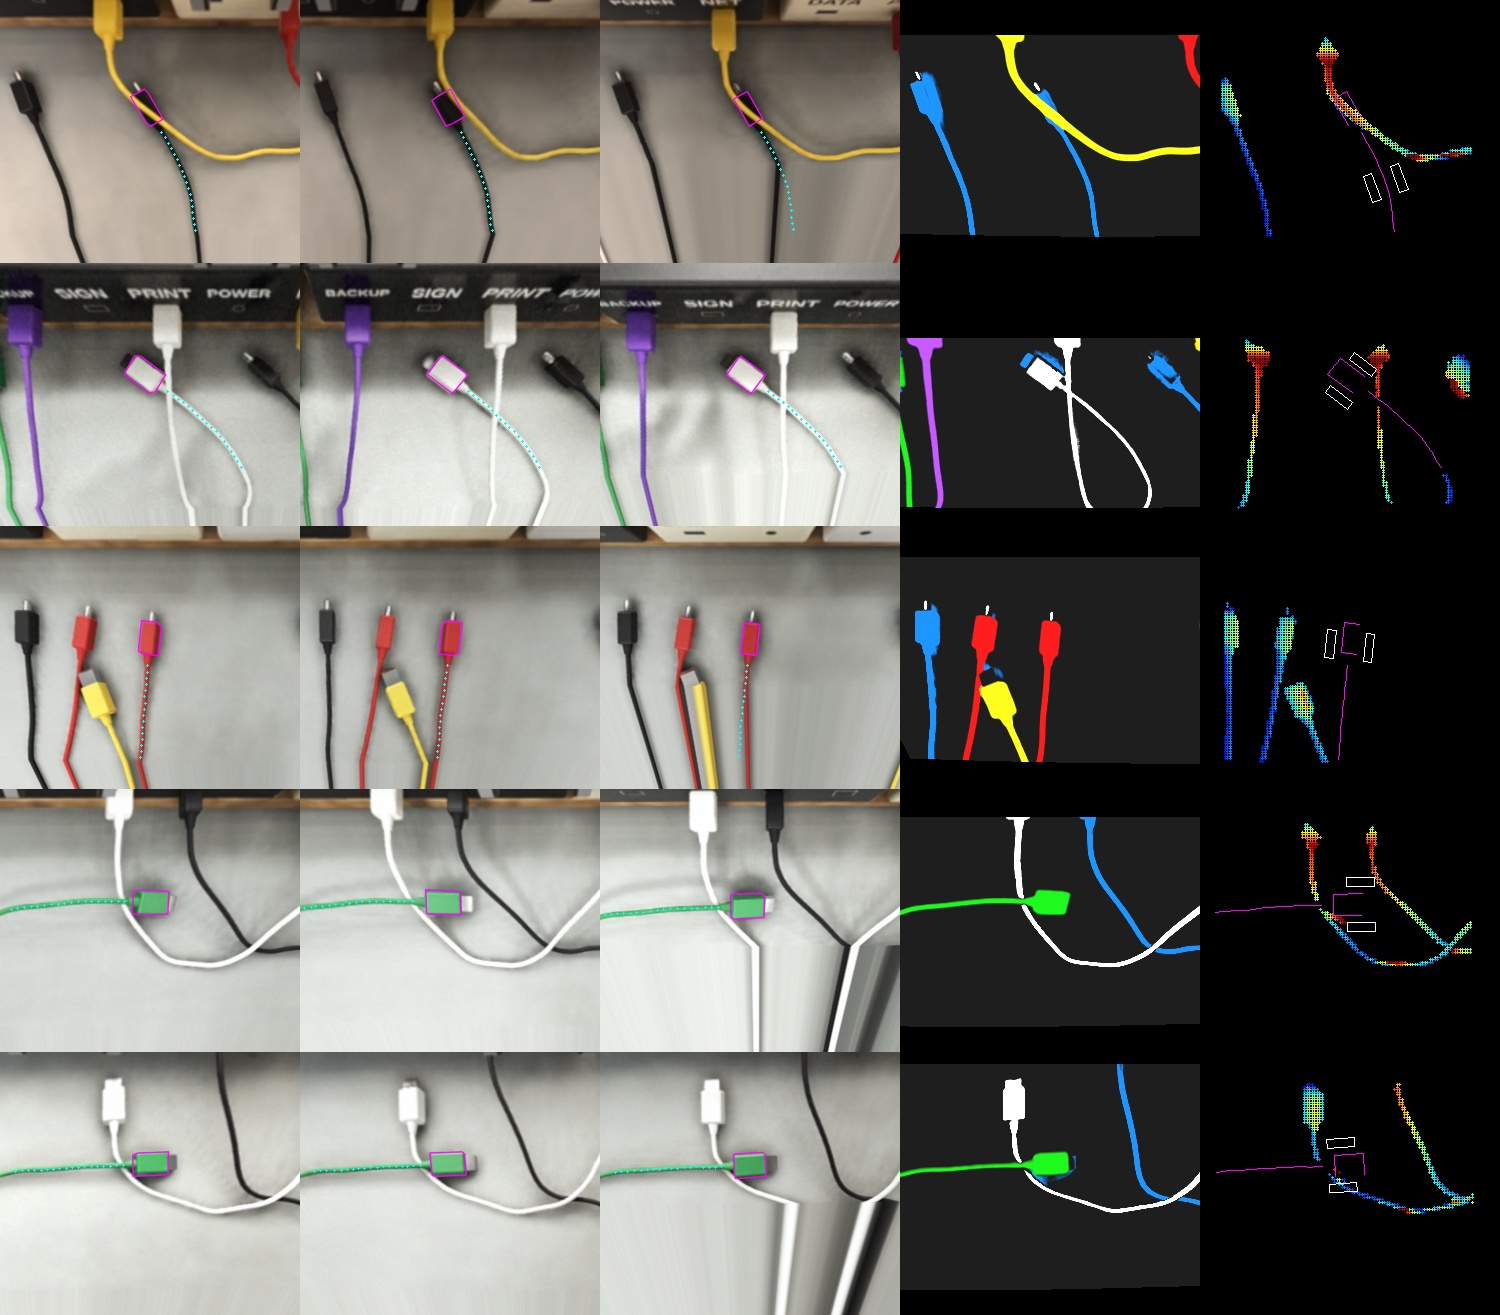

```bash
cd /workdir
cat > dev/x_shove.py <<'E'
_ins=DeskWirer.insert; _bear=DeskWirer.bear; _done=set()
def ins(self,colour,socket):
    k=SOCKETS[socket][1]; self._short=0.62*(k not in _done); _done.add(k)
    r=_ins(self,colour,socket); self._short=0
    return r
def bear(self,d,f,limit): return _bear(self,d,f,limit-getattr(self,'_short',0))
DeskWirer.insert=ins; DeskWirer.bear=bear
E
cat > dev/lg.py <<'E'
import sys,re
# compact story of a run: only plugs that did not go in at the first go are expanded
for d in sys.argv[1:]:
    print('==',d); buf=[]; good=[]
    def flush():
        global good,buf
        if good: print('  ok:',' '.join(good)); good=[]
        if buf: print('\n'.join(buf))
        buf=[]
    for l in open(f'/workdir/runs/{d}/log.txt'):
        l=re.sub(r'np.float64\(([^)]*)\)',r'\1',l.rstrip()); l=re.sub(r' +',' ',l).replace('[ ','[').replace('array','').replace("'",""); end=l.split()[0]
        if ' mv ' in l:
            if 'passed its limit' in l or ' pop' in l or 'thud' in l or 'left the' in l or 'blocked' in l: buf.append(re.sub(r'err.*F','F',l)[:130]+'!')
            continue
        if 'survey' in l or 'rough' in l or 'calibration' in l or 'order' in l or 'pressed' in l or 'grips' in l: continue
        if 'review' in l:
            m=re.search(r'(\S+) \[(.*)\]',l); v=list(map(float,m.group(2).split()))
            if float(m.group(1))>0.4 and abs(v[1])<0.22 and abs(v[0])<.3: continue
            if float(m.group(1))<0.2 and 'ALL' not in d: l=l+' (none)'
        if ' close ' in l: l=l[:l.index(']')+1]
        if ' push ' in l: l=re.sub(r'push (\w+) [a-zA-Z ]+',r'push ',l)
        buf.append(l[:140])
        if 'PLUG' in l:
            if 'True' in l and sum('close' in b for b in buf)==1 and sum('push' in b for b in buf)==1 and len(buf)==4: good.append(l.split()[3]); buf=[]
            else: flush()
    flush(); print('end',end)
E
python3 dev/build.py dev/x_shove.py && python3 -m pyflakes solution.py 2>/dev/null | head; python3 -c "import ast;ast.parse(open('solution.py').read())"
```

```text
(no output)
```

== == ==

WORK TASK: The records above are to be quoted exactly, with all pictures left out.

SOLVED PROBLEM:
```bash
cd /workdir
cat > dev/x_shove.py <<'E'
_ins=DeskWirer.insert; _bear=DeskWirer.bear; _done=set()
def ins(self,colour,socket):
    k=SOCKETS[socket][1]; self._short=0.62*(k not in _done); _done.add(k)
    r=_ins(self,colour,socket); self._short=0
    return r
def bear(self,d,f,limit): return _bear(self,d,f,limit-getattr(self,'_short',0))
DeskWirer.insert=ins; DeskWirer.bear=bear
E
cat > dev/lg.py <<'E'
import sys,re
# compact story of a run: only plugs that did not go in at the first go are expanded
for d in sys.argv[1:]:
    print('==',d); buf=[]; good=[]
    def flush():
        global good,buf
        if good: print('  ok:',' '.join(good)); good=[]
        if buf: print('\n'.join(buf))
        buf=[]
    for l in open(f'/workdir/runs/{d}/log.txt'):
        l=re.sub(r'np.float64\(([^)]*)\)',r'\1',l.rstrip()); l=re.sub(r' +',' ',l).replace('[ ','[').replace('array','').replace("'",""); end=l.split()[0]
        if ' mv ' in l:
            if 'passed its limit' in l or ' pop' in l or 'thud' in l or 'left the' in l or 'blocked' in l: buf.append(re.sub(r'err.*F','F',l)[:130]+'!')
            continue
        if 'survey' in l or 'rough' in l or 'calibration' in l or 'order' in l or 'pressed' in l or 'grips' in l: continue
        if 'review' in l:
            m=re.search(r'(\S+) \[(.*)\]',l); v=list(map(float,m.group(2).split()))
            if float(m.group(1))>0.4 and abs(v[1])<0.22 and abs(v[0])<.3: continue
            if float(m.group(1))<0.2 and 'ALL' not in d: l=l+' (none)'
        if ' close ' in l: l=l[:l.index(']')+1]
        if ' push ' in l: l=re.sub(r'push (\w+) [a-zA-Z ]+',r'push ',l)
        buf.append(l[:140])
        if 'PLUG' in l:
            if 'True' in l and sum('close' in b for b in buf)==1 and sum('push' in b for b in buf)==1 and len(buf)==4: good.append(l.split()[3]); buf=[]
            else: flush()
    flush(); print('end',end)
E
python3 dev/build.py dev/x_shove.py && python3 -m pyflakes solution.py 2>/dev/null | head; python3 -c "import ast;ast.parse(open('solution.py').read())"
```

```text
(no output)
```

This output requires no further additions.